Need by Carrie Jones



First things first- from here on out, upon entering Barnes and Noble we WILL stay to the right of the store. There is a reason that for years now we’ve been comfortable visiting only the right side of the store and that reason is simple- I am old.

I haven’t really given too much thought to being a thirty year old woman reading young adult literature. With series like Harry Potter, Pratchett’s Tiffany Aching books and Twilight there has been no reason to make a distinction between “their books” and “ours”. I can’t argue that some of the writing by YA authors is far superior to some of the crap I’ve picked up in the fiction section over time. That said, there is a difference and while it’s been fun to giggle like a teenager, I belong on the old people’s side. Just not with the red hat ladies just yet.

On with the story…

At first this one threatened the validity of my shallow “Yes, you can judge a book by its cover” theory. Glitter rarely ever lets me down but I’ll admit that I was a little worried with this one.

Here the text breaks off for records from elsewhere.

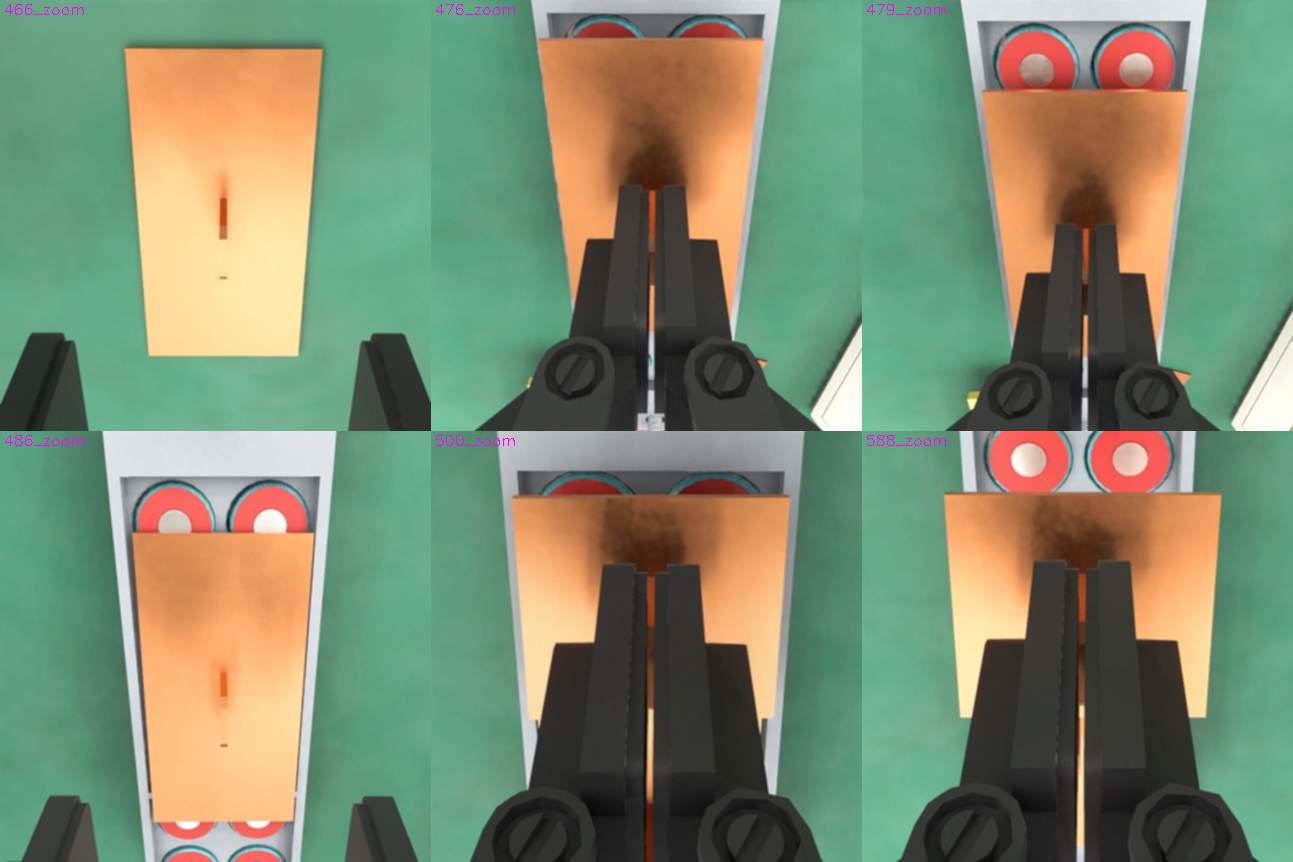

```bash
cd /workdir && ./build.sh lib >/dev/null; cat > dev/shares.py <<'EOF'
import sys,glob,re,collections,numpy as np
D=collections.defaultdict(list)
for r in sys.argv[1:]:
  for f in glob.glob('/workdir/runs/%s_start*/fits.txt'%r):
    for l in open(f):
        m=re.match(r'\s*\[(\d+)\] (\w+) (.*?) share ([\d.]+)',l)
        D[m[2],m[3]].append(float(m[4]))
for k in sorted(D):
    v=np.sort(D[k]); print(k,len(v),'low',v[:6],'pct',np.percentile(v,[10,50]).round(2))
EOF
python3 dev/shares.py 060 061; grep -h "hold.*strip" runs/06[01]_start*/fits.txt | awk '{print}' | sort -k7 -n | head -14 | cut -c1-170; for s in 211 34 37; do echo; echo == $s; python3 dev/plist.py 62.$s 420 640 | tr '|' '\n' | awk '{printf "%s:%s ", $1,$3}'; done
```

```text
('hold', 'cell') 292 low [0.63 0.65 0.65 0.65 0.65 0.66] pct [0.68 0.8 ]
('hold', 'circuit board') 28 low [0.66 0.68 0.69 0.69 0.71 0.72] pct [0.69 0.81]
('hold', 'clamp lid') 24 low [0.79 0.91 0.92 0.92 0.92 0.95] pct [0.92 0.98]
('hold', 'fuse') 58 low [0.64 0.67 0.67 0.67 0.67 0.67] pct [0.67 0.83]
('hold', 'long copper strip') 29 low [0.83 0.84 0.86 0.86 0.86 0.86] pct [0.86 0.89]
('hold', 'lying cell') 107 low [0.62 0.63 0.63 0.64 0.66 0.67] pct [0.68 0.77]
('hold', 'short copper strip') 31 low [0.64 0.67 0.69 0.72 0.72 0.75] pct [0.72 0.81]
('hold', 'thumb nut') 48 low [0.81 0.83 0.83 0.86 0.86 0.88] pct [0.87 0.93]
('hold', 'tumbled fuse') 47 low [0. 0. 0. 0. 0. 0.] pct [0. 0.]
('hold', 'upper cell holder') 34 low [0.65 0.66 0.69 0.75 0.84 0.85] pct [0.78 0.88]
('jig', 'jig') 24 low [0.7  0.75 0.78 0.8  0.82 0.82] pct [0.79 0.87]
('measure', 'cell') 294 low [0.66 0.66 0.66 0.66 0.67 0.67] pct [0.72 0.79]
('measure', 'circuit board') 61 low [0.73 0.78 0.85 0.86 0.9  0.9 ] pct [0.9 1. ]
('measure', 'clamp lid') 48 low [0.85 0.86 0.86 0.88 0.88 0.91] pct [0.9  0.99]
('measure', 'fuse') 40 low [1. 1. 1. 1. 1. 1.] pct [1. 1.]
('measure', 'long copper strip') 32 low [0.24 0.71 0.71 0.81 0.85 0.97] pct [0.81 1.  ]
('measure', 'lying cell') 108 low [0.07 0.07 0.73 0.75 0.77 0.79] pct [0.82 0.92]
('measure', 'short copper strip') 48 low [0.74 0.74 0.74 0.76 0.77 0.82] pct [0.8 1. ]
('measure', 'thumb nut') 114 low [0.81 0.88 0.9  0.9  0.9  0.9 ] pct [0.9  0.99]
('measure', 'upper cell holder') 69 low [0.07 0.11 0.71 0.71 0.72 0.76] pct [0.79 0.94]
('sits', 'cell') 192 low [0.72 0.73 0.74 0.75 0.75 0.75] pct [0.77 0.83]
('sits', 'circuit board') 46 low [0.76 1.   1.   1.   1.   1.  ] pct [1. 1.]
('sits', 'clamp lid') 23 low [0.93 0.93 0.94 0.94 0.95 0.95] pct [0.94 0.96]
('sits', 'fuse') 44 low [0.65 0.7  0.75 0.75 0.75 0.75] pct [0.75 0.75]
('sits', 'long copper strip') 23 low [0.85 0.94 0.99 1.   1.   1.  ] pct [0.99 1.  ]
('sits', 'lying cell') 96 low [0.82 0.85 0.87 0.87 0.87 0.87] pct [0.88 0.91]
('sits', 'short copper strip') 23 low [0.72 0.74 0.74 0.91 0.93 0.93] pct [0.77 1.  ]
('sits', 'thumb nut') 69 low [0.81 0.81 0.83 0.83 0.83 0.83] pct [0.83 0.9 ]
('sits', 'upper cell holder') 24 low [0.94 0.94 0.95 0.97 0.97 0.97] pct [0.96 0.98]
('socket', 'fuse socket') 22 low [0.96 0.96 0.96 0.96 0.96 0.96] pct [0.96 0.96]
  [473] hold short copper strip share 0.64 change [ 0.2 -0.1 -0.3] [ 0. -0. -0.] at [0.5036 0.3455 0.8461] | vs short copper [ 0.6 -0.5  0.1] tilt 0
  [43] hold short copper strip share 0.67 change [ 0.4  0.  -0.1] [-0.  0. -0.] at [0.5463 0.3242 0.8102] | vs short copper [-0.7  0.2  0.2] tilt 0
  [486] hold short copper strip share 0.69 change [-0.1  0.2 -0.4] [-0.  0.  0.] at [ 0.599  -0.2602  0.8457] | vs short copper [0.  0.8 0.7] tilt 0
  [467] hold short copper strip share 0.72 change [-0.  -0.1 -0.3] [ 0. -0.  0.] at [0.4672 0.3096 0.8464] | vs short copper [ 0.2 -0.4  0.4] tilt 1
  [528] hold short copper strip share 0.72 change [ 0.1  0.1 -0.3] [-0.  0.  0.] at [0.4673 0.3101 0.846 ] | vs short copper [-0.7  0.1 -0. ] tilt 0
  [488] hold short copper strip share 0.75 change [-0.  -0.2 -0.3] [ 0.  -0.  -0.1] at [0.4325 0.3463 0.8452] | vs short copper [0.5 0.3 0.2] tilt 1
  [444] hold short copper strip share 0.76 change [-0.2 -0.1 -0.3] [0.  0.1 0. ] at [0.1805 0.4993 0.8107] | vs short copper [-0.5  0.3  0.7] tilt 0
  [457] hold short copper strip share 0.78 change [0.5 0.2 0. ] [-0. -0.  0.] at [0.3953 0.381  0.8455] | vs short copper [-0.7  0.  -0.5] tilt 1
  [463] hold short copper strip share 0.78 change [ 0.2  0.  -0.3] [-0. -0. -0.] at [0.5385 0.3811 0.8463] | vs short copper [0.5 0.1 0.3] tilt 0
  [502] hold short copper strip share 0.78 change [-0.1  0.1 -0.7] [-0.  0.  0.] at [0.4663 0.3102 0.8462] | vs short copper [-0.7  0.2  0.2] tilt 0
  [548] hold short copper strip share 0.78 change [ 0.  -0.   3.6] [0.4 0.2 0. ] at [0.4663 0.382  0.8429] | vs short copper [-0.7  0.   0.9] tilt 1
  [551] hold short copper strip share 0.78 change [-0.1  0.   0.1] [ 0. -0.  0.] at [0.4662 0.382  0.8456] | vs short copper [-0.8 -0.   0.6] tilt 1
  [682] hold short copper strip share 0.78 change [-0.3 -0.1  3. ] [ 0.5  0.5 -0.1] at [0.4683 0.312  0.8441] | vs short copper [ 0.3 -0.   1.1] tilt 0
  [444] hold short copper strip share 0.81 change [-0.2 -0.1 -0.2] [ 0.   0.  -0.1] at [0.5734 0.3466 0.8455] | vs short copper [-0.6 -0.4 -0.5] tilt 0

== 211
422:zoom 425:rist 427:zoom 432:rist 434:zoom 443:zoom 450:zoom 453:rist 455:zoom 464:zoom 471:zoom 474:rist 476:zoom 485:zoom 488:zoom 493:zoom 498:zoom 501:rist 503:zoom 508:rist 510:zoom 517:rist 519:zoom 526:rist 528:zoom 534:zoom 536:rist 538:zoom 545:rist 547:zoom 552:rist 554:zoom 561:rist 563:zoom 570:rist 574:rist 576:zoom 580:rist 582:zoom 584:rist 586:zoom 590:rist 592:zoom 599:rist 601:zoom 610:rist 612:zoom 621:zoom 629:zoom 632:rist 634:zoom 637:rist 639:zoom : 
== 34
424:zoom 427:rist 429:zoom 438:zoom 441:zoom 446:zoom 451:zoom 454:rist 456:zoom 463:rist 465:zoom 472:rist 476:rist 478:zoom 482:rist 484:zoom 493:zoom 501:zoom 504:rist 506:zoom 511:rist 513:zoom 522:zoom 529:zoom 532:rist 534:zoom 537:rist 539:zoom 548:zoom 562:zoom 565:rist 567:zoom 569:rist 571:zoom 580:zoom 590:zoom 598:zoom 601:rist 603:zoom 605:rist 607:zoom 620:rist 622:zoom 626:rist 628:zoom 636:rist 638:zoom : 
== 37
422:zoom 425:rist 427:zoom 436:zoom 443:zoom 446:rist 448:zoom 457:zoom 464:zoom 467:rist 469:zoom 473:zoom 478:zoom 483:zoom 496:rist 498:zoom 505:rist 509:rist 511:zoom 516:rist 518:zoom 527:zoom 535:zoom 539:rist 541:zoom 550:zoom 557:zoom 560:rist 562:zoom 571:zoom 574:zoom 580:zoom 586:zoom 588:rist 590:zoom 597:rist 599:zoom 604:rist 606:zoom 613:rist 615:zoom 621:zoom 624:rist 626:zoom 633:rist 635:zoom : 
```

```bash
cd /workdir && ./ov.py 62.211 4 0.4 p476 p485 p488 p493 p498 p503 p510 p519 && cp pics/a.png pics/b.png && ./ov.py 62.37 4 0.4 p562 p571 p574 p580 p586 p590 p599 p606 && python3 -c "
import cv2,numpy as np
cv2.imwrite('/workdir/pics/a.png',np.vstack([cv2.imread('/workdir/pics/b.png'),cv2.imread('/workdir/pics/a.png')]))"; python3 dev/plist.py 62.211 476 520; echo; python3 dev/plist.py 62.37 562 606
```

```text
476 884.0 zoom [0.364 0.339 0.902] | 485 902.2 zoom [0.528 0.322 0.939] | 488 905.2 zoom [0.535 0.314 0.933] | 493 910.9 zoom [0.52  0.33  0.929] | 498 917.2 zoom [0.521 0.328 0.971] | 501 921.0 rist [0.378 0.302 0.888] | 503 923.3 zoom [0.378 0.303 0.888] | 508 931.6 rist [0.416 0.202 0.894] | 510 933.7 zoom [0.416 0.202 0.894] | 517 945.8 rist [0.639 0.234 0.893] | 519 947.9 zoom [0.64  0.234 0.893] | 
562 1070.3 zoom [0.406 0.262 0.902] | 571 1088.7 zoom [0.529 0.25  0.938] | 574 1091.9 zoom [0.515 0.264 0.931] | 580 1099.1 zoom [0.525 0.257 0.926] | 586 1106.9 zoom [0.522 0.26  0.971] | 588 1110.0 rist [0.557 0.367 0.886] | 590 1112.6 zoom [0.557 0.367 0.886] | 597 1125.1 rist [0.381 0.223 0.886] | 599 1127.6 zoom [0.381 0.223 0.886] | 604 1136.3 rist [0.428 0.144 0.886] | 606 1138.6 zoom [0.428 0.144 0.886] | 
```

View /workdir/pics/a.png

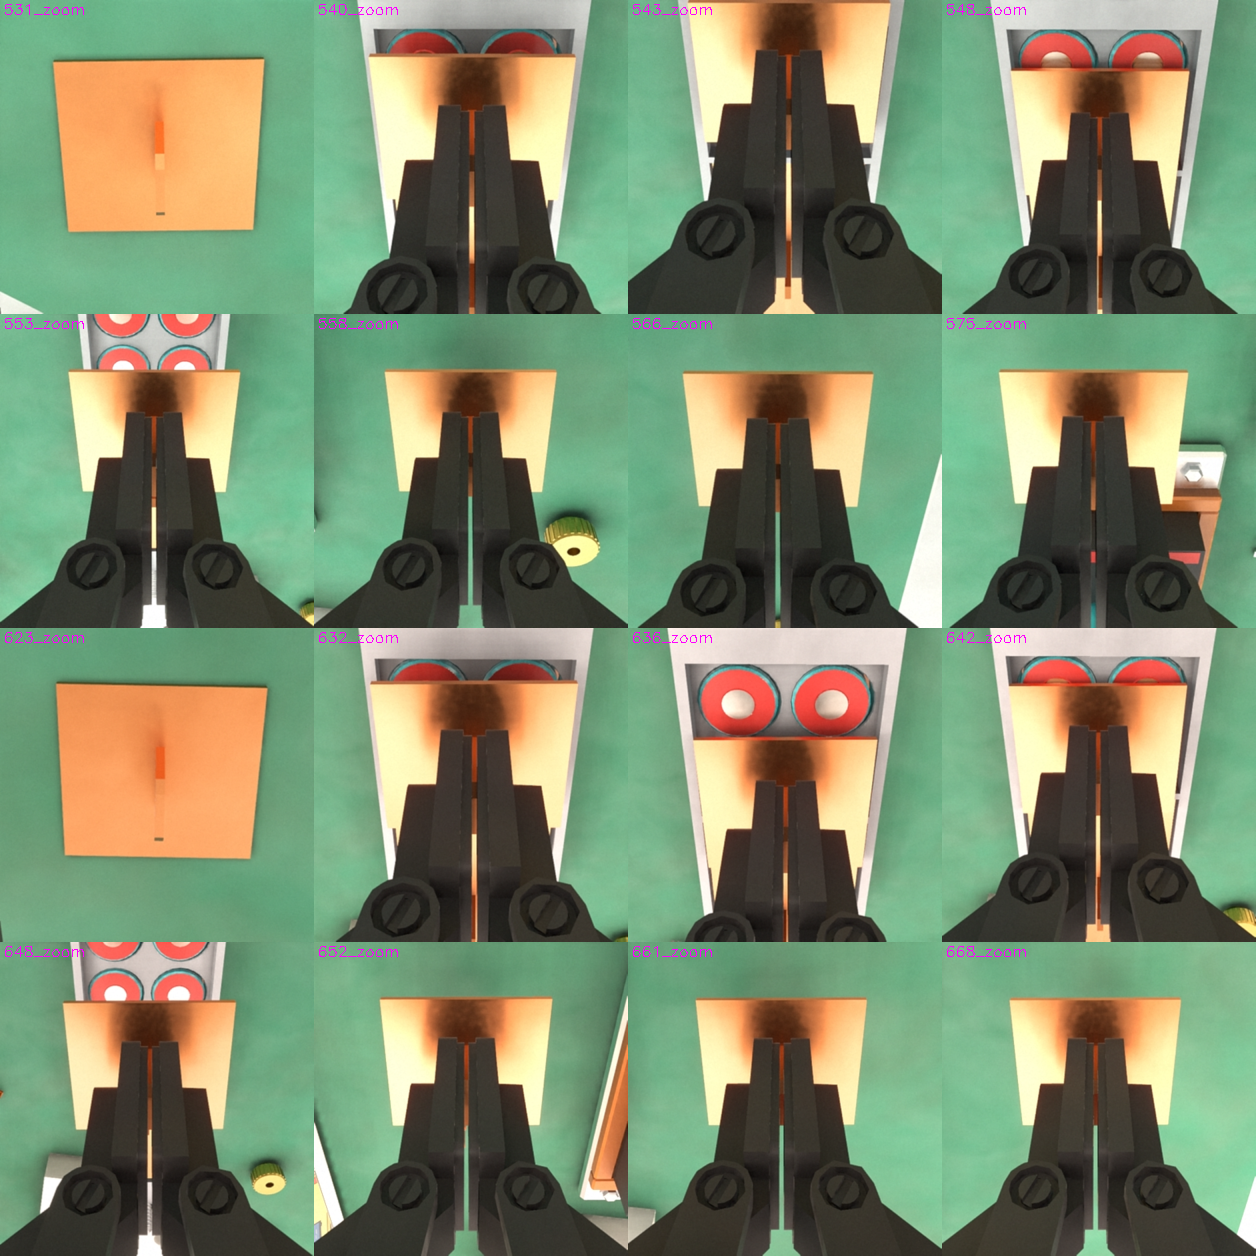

It’s a fairly simple little story. Zara’s stepfather (Daddy for all intents and purposes) has recently died of a heart attack and her mother is at a loss as to what to do for her. This element of the story is actually very touching, and the emotional implications his death brings to Zara’s life stay pretty consistent throughout the book. Death of a parent is some pretty heavy stuff and I like that the author kept that story line at the forefront of everything that Zara was doing because without it the overall silliness of the story would have run amuck. Anyway, Zara is sent to live with her step-grandma, Betty in an insignificant, cold, small town in Maine. Here it takes the nice neat path of new girl, new town, new school, new friends, new rivals, new……boys. Things aren’t what they seem, nor could they possibly be because that’s the way stories work. It is at this point that my eyes glaze over for the next hundred pages or so.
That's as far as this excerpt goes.